Quando, un insospettabile moderato e famoso giornalista; come Gian Antonio Stella viene colto in flagrante a fare l'apologia del fascismo; con espliciti interrogativi colmi di rimpianti per quell'epoca in cui i soldi avanzavano agli amministratori, e gli ingegneri comunali erano più che sufficienti per progettare e realizzare opere, e questo accadeva anche nelle città d'arte come la serenissima Venezia! Allora occorre riflettere! Rispetto a tanta evidenza, non si può restare indifferenti. Anche perché i richiami alla classe dirigente attuale provengono da più parti, e facendo l'ennesimo confronto con quel passato non ancora passato, si scopre sempre la sconfitta di quell'Italia che nacque in quel famoso 2 giugno. Se poi il monito viene lanciato da Gian Antonio Stella, che non è una testa rasata, né un estremista di casapound, allora è necessaria una buona e sacrosanta pausa di riflessione, per richiamare su questi fatti, proprio i censori e i vari custodi della memoria. Auspicando che, ne facciano ammenda. Infatti, senza farne troppo mistero, l'autore del saggio “LA DERIVA”, già da tempo sorprende il grande pubblico, perché con quel suo modo di scavare nel passato del nostro paese, e quel ricordare che, l'Italia produceva eccellenze, e talvolta ci si ritrova a pensare che, queste erano figlie leggittime di quel fascismo che oggi rappresenta il tabù di molti intellettuali.

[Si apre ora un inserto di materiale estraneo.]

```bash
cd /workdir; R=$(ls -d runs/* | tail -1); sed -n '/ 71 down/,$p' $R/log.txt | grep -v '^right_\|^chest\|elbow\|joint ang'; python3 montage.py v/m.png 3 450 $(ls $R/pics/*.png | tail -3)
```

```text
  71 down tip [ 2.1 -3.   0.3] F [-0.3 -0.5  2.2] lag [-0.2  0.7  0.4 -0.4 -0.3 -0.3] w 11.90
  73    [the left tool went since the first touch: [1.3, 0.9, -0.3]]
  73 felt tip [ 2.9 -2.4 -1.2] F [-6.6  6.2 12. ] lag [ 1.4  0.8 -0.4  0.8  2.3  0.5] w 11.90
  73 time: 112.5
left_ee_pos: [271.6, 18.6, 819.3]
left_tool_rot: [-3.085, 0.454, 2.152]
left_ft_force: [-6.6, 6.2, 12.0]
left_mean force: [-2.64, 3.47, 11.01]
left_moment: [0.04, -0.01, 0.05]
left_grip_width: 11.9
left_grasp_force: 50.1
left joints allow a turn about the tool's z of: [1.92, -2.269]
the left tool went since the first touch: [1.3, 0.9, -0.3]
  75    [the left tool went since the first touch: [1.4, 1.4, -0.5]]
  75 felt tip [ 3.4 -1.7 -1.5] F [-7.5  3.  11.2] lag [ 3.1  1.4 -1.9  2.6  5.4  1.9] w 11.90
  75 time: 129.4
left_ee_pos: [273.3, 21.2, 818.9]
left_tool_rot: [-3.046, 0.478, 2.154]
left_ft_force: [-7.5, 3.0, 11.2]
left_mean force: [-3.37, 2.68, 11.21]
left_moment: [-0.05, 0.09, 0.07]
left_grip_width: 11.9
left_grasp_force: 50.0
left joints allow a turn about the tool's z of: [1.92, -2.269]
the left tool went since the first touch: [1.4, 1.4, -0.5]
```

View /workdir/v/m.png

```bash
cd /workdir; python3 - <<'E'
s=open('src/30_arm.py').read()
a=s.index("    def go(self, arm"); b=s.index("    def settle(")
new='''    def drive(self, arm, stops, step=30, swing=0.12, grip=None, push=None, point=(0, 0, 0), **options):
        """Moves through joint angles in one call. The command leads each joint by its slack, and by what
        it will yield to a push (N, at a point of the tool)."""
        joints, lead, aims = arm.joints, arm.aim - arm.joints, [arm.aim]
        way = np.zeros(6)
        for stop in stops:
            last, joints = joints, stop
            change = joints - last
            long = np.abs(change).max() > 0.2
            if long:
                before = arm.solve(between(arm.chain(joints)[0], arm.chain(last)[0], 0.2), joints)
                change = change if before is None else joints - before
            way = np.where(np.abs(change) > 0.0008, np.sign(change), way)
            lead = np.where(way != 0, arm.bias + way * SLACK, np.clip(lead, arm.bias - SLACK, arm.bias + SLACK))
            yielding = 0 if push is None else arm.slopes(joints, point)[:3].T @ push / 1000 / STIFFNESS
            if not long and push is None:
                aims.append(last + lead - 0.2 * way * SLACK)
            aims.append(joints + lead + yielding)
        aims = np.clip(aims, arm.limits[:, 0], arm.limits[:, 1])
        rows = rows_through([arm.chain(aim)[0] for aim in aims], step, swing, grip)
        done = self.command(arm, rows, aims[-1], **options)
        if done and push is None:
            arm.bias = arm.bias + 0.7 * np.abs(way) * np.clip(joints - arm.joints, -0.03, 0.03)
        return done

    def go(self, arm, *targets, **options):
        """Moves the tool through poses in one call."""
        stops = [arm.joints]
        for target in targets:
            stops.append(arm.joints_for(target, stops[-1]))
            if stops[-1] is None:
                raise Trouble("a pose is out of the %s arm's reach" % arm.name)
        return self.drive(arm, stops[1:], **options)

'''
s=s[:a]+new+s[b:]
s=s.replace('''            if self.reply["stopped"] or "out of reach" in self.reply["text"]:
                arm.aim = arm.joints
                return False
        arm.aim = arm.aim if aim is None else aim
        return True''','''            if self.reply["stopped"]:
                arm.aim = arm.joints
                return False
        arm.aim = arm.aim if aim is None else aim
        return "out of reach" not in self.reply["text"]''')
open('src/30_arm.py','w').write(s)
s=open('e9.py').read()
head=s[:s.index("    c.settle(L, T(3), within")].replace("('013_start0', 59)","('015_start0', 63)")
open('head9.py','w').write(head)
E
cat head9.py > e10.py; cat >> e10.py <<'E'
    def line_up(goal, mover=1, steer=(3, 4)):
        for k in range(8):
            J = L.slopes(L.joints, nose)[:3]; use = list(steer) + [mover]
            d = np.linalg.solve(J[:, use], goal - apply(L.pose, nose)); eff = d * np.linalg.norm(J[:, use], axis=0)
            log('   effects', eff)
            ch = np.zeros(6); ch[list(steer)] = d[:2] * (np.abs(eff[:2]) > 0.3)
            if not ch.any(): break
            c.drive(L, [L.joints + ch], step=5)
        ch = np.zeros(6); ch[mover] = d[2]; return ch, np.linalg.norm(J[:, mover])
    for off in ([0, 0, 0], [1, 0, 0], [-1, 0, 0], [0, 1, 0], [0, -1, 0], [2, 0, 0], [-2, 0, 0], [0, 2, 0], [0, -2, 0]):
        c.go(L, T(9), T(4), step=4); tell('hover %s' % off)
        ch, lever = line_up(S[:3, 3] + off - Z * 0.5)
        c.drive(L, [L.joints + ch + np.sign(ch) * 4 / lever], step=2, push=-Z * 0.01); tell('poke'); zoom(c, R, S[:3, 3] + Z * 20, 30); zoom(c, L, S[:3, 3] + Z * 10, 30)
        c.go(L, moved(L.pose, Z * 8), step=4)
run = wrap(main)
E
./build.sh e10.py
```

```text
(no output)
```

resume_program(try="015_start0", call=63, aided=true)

Considerato quanto appena detto, appare evidente che si porta il lettore a pensar male, molto male rispetto alla zona proibita che è stata costruita ad arte intorno a tale filosofia di vita (che prese in consegna un paese ancora profondamente diviso, e gli diede non pochi slanci d'orgoglio). Ma questo tabù è alimentato anche da pessime leggi, che vietano agli italiani di essere sé stessi, ragion per cui, in tutti questi anni non s'è riuscito ancora produrre nessun tipo di alternativa rispetto ai vari ritorni al passato.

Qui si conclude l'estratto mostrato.